BACA JUGA:  Tips Kelola Sampah Kurban Saat Idul Adha, Mulai dari Tulang hingga Jeroan Agar Tidak Menimbulkan Bau

Menanam satu pohon mungkin terlihat sebagai tindakan kecil. Namun jika dilakukan oleh ribuan bahkan ratusan ribu keluarga di Batam, manfaatnya akan luar biasa.

Pohon membantu menyerap karbon, menghasilkan oksigen, menjaga ketersediaan air tanah, mengurangi suhu udara, serta menciptakan lingkungan yang lebih teduh dan nyaman.

Lebih dari itu, pohon adalah simbol harapan. Setiap bibit yang ditanam hari ini merupakan investasi jangka panjang bagi anak cucu kkita

Mereka akan menikmati udara yang lebih bersih, lingkungan yang lebih sehat, dan kota yang lebih hijau karena kepedulian yang kita tunjukkan saat ini.
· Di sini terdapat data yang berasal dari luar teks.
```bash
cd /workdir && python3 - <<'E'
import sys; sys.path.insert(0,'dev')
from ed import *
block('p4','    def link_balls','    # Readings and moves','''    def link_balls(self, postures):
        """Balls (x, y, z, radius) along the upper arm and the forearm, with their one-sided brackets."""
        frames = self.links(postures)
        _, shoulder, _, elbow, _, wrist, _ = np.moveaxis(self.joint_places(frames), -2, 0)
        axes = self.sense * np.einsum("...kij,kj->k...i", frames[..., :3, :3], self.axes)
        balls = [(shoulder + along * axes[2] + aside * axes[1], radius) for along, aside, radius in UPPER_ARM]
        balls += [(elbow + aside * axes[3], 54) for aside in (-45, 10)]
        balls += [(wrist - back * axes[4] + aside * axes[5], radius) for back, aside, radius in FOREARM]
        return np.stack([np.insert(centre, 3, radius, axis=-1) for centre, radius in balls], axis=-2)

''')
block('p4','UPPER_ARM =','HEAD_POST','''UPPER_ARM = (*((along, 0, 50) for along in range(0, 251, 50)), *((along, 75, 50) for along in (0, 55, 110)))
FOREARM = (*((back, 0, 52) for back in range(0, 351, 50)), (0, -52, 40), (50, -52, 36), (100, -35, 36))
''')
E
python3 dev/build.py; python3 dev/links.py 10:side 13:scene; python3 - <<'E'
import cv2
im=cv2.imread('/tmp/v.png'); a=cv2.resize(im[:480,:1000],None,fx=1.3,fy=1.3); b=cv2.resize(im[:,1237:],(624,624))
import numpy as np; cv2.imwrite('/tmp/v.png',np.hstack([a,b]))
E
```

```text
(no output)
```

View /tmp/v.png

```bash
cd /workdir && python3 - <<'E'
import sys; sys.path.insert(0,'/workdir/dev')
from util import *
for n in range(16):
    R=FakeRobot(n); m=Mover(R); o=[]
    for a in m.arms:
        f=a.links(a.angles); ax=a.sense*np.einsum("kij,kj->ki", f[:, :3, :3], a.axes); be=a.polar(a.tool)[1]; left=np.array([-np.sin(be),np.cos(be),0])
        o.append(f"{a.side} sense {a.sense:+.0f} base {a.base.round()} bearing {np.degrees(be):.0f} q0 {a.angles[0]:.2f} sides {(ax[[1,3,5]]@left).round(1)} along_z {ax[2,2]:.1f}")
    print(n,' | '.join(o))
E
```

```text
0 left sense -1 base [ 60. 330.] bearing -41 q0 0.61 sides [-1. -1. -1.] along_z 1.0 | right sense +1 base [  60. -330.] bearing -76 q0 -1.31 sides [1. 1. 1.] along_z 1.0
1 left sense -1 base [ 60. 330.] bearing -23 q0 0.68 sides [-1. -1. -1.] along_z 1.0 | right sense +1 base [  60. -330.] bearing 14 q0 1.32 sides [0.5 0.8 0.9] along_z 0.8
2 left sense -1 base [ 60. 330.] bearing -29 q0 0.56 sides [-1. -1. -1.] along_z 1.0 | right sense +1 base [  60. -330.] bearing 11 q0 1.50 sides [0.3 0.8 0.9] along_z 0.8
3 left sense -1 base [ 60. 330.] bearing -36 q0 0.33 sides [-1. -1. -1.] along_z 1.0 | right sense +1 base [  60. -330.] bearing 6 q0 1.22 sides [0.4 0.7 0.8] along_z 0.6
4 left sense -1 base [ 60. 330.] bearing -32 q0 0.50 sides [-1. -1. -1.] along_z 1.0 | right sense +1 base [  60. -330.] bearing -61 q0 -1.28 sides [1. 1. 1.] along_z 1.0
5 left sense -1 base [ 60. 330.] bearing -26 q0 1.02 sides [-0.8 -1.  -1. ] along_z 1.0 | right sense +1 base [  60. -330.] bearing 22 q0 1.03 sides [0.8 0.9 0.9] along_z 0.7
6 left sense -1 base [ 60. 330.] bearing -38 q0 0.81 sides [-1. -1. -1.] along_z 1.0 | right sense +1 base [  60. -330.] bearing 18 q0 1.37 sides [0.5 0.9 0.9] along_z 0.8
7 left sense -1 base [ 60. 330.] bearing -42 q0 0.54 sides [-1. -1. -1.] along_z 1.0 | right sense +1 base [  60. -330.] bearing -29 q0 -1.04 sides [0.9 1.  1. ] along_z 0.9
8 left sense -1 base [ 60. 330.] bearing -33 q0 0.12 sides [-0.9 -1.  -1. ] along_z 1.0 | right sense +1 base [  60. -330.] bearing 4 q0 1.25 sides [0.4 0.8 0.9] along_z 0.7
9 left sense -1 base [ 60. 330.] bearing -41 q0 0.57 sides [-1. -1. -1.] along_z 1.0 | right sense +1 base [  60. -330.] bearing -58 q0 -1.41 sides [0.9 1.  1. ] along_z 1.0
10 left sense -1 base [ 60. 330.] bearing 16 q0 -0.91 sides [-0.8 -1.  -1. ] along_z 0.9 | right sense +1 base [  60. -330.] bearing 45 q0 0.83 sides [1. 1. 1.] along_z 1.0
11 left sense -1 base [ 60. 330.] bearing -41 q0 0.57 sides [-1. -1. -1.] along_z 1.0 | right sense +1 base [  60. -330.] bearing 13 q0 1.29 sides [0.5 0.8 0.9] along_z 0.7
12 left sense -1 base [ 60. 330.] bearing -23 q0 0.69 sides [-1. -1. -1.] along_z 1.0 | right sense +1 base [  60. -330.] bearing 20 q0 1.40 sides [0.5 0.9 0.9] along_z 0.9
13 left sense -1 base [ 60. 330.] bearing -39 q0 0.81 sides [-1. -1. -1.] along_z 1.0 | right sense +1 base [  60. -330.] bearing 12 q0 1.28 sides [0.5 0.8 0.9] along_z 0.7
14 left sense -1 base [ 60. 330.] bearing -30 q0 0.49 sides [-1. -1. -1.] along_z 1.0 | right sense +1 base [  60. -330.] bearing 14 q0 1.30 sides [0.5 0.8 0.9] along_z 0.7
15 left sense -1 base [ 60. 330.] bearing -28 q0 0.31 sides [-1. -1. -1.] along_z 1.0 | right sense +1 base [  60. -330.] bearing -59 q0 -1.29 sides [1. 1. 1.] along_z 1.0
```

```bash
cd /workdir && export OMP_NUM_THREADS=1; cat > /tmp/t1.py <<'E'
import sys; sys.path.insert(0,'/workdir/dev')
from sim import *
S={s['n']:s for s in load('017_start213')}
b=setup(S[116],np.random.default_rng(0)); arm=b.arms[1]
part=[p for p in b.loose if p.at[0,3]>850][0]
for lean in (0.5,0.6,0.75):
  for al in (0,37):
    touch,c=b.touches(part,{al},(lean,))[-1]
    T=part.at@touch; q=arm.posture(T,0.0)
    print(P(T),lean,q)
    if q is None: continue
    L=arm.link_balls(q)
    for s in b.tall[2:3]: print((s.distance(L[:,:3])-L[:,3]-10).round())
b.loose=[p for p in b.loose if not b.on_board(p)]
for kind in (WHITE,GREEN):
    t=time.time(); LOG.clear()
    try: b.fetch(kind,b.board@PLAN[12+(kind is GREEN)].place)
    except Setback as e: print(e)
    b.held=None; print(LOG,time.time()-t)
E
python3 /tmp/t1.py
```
BACA JUGA:  KASUS BESAR DI BATAM! Satgas PKH Tinjau Langsung Penyelundupan Minerba di Batam

Gerakan “Satu Rumah Satu Pohon” juga dapat menjadi sarana pendidikan lingkungan bagi keluarga.

Anak-anak akan belajar mencintai alam sejak dini, memahami pentingnya menjaga keseimbangan ekosistem, dan tumbuh menjadi generasi yang bertanggung jawab terhadap lingkungan.

Namun menjaga lingkungan tidak berhenti pada menanam pohon. Kesadaran untuk tidak membuang sampah sembarangan, mengurangi penggunaan plastik sekali pakai, menjaga kebersihan drainase, menghemat energi, dan melindungi kawasan hijau juga harus menjadi bagian dari gaya hidup masyarakat.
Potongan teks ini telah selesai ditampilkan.